Detectar la actividad de dimerización de dominio Ligand-obligatorio del Receptor de estrógenos alfa usando el análisis de dos híbridos mamífero
Summary
Se presenta un método para el análisis de la 4-hidroxi-tamoxifeno-dependiente de estrógeno actividad del receptor alfa-ligando dominio dimerización usando el ensayo de híbridos de dos mamífero.
Abstract
Receptor de estrógenos alfa (ERα) es un regulador de transcripción ligando-dependiente estrogénica. La secuencia de la proteína ERα es altamente conservada entre especies. Se ha pensado que la función del ser humano y el ratón ERαs es idéntico. Demostramos el efecto diferencial 4-hidroxi-tamoxifeno (4OHT) en ratón y ERα ligand-atar dominio (LBD) dimerización actividad humana usando el análisis de (M2H) híbrido de dos mamífero. El ensayo de M2H puede demostrar la eficacia de la actividad de T329N LBD en células de mamíferos, mediante la transfección de plásmidos de expresión de dos proteínas (ADN GAL4 dominio [DBD] fusión LBD y VP16 transactivation dominio [VP16AD] fusión LBD) y un Elemento GAL4-sensible (GAL4RE) fusionados con el plásmido reportero de luciferasa. Cuando la fusión de GAL4DBD LBD y la fusión de VP16AD DLB un dimer en las células, este complejo de la proteína se une a la GAL4RE y, luego, activa una expresión de gen de luciferasa a través de la actividad de transcripción dependiente de VP16AD. La activación mediada por 4OHT luciferase es mayor en las células HepG2 fueron transfectadas con el ratón ERα LBD fusión proteína expresión plásmidos que el ERα LBD fusión proteína expresión plásmido transfectada las células humanas. Este resultado sugiere que la eficacia del ratón 4OHT-dependiente de la actividad de T329N ERα LBD es superior a la humana ERα LBD. En general, la utilización del ensayo M2H no es ideal para la evaluación de la actividad de dimerización de receptores nucleares LBD, porque ligandos agonistas realzar el nivel basal de la actividad LBD e impide la detección de actividad de dimerización de LBD. Se encontró que 4OHT no mejorar la actividad basal de ERα LBD. Es un factor clave para poder determinar y detectar la actividad de dimerización de LBD dependiente de la 4OHT para usar con éxito el ensayo de M2H. M2H ensayos de ERα LBD pueden aplicarse para estudiar la actividad de agonista parcial de moduladores selectivos de estrógeno receptor (e.g., 4OHT) en varios tipos de células de mamífero.
Introduction
Receptor de estrógenos alfa (ERα) es un regulador de transcripción ligando-dependiente estrogénica. El aminoácido sequenceof ERα es altamente conservada entre especies.

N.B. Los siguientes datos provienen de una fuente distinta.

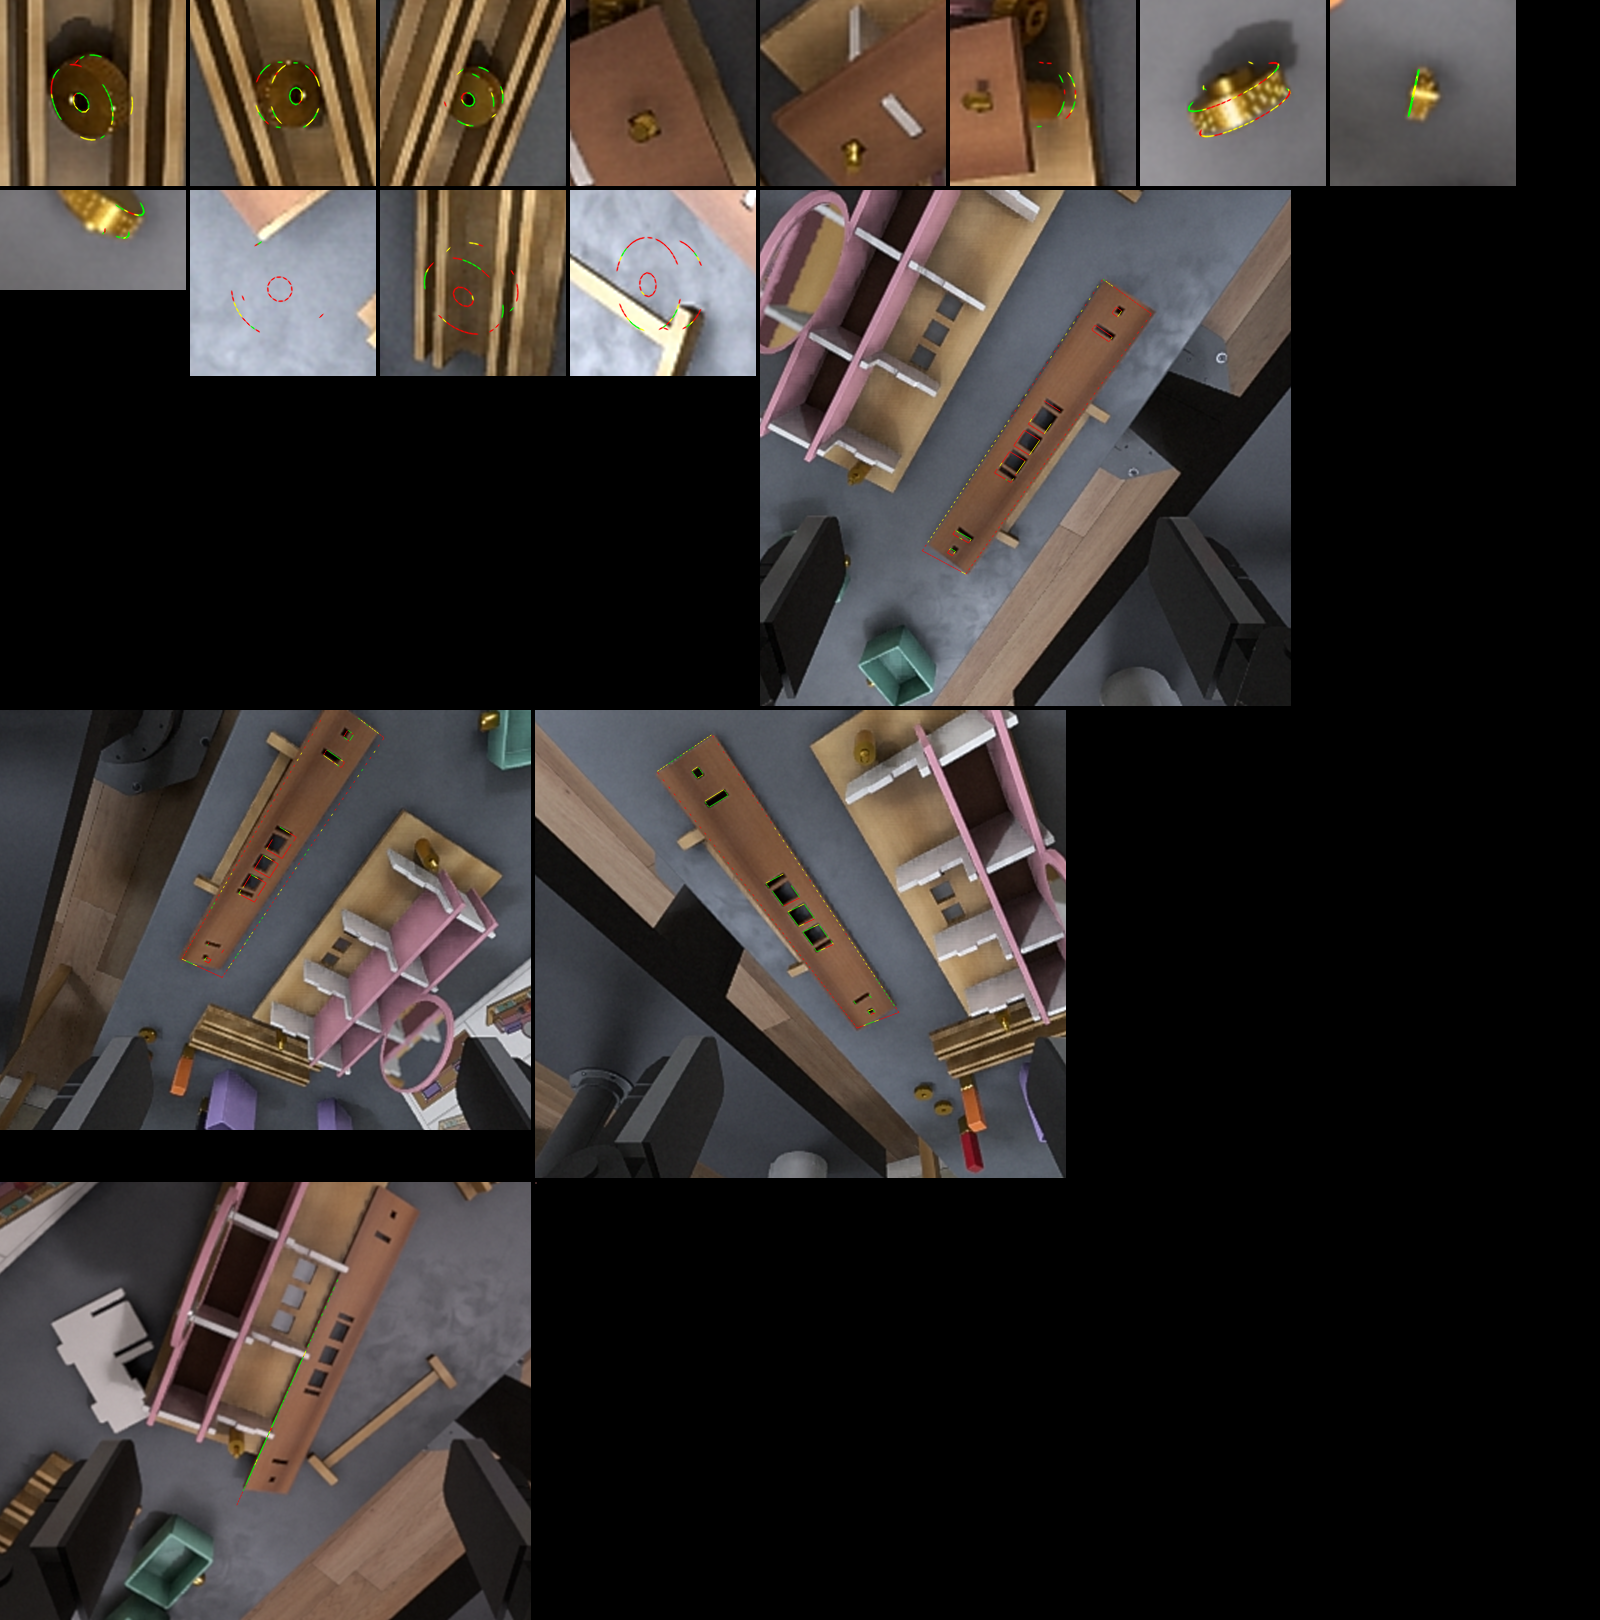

Debido a la mayor homología entre humanos y ratón ERα, la función de estos receptores es considerada como idéntico, y la actividad diferencial de sustancias estrogénicas (p. ej., tamoxifeno) en las especies es causada por las diferencias de las especies de metabolismos químicos en lugar de por las diferencias estructurales de ERα. ERα altamente ha conservado las estructuras de dominio que son comunes entre la superfamilia de receptores nucleares (NR), señalada A que dominios de F. El dominio E o dominio de unión a ligando (LBD) incluye el bolsillo del atascamiento del ligand y la función de activación transcripcional 2, llamado AF-2. El dominio de F se localiza inmediatamente adyacente al dominio E y es el dominio más variable entre lo NRs. Incluso entre humanos y ratón ERα, la homología del dominio de F es menor que el de los otros dominios1. El LBD ligando enlazado de ERα mejora T329N de la proteína ERα para enlazar el elemento específico de la DNA estrógeno-sensibles directamente para la regulación de la transcripción de genes dependientes de ligando (acción clásica de ERα). Estudios Cristalográficos han revelado el posicionamiento diferencial de la hélice 12 (dominio de base de AF-2) con estradiol (E2) o 4-hidroxi-tamoxifeno (4OHT) – límite LBD dímeros2,3. El dominio de F ERα (45 aminoácidos) Conecte hélice 12 directamente. Sin embargo, no hay información sobre el efecto de esta extensión de 45 aminoácidos (dominio de F) de la hélice 12 en la dimerización de ERα LBD. En este estudio, se demuestra la contribución del dominio de F para lo específicos dependientes de la 4OHT LBD ERα T329N usando un mamífero dos hybrid (M2H) análisis.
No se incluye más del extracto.